Highlights & Insights¶
- The "G-buffer for Gaussians, Mesh for RT" division is clever: It bypasses the "semi-transparent collision" bottleneck by assigning tasks to the most suitable representations.
- The 3-stage sequence is tailored for FIPT: By preparing the env map and proxy mesh early, FIPT can pre-bake shading and provide stable material decomposition—a design-by-algorithm approach.
- Transferable Trick: The "high spp for training, low spp + spatiotemporal denoising for inference" strategy is a portable blueprint for other neural representations requiring real-time Monte Carlo rendering.
Limitations & Future Work¶
- Heavy reliance on mesh quality: Errors in the proxy mesh directly affect ray tracing results (e.g., self-intersections), posing challenges for thin structures or extremely specular surfaces.
- Quantitatively tested primarily on synthetic data: Relighting/albedo quantitative comparisons are limited to synthetic sets; performance on real-world complex materials/lighting requires further investigation.
- Empirical hyperparameters: Many settings (voxel size, power of 1.35, intersection thresholds) are hand-tuned, and robustness across diverse scenarios remains to be fully explored.
Related Work & Insights¶
- vs. Approximation Methods (GS-IR / GI-GS): These trade physical realism for speed; Ours provides true path tracing and significantly leads in relighting PSNR.
- vs. Gaussian Ray Tracers (R3DG / IRGS / 3DGRT): These trace Gaussians directly and are slow; Ours moves tracing to a proxy mesh, achieving real-time performance while surpassing IRGS in PSNR.
- vs. Explicit Geometry Inverse Rendering: GHPT essentially grafts the mature "mesh + PBDR + FIPT" pipeline onto the Gaussian representation, bridging the gap between Gaussian representations and traditional graphics shading pipes.
Rating¶
- Novelty: ⭐⭐⭐⭐ Systematically migrates hybrid path tracing to Gaussian relighting, though components are existing building blocks.
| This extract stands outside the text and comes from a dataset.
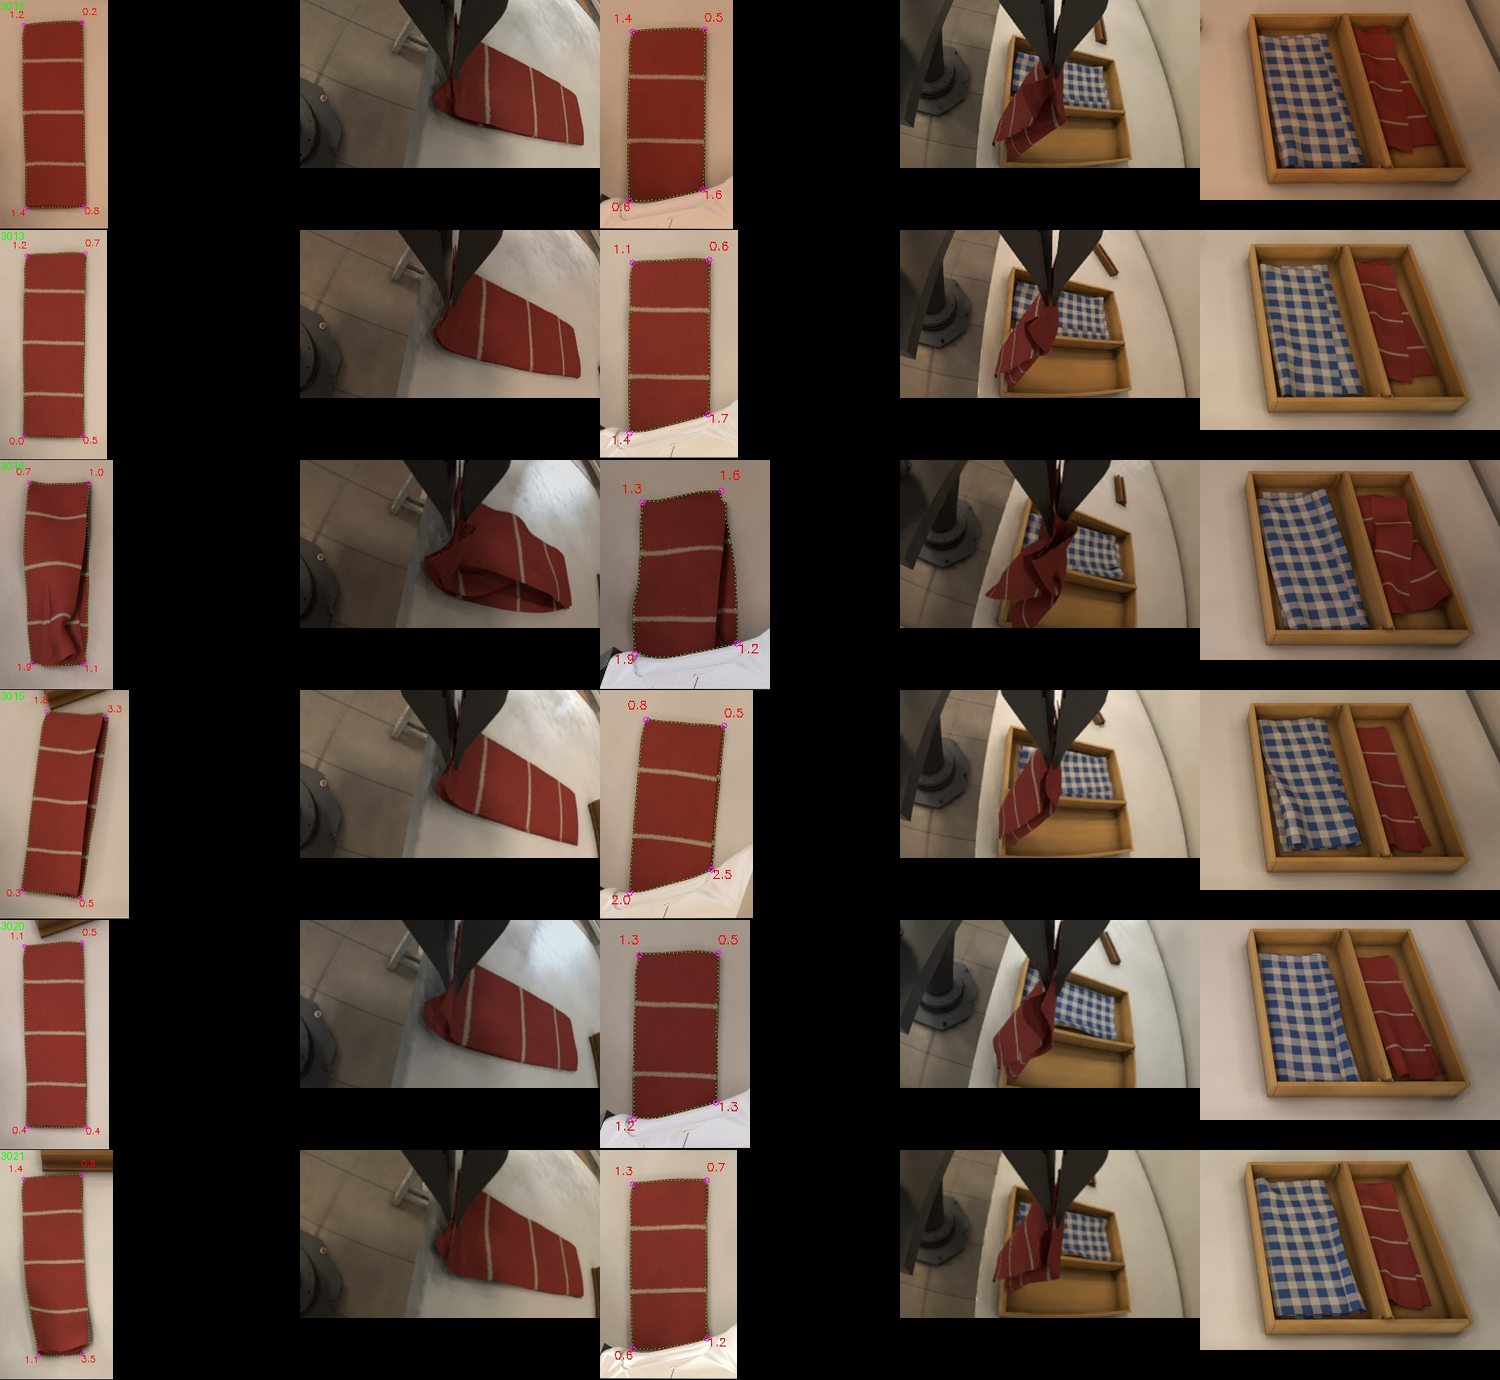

- Experimental Thoroughness: ⭐⭐⭐⭐ Solid comparisons and real-time profiling, though lacking quantitative real-world relighting metrics.
- Writing Quality: ⭐⭐⭐⭐ Clear motivation and structure.
- Value: ⭐⭐⭐⭐ First schemed for real-time, physically correct Gaussian relighting with significant utility for AR/VR assets.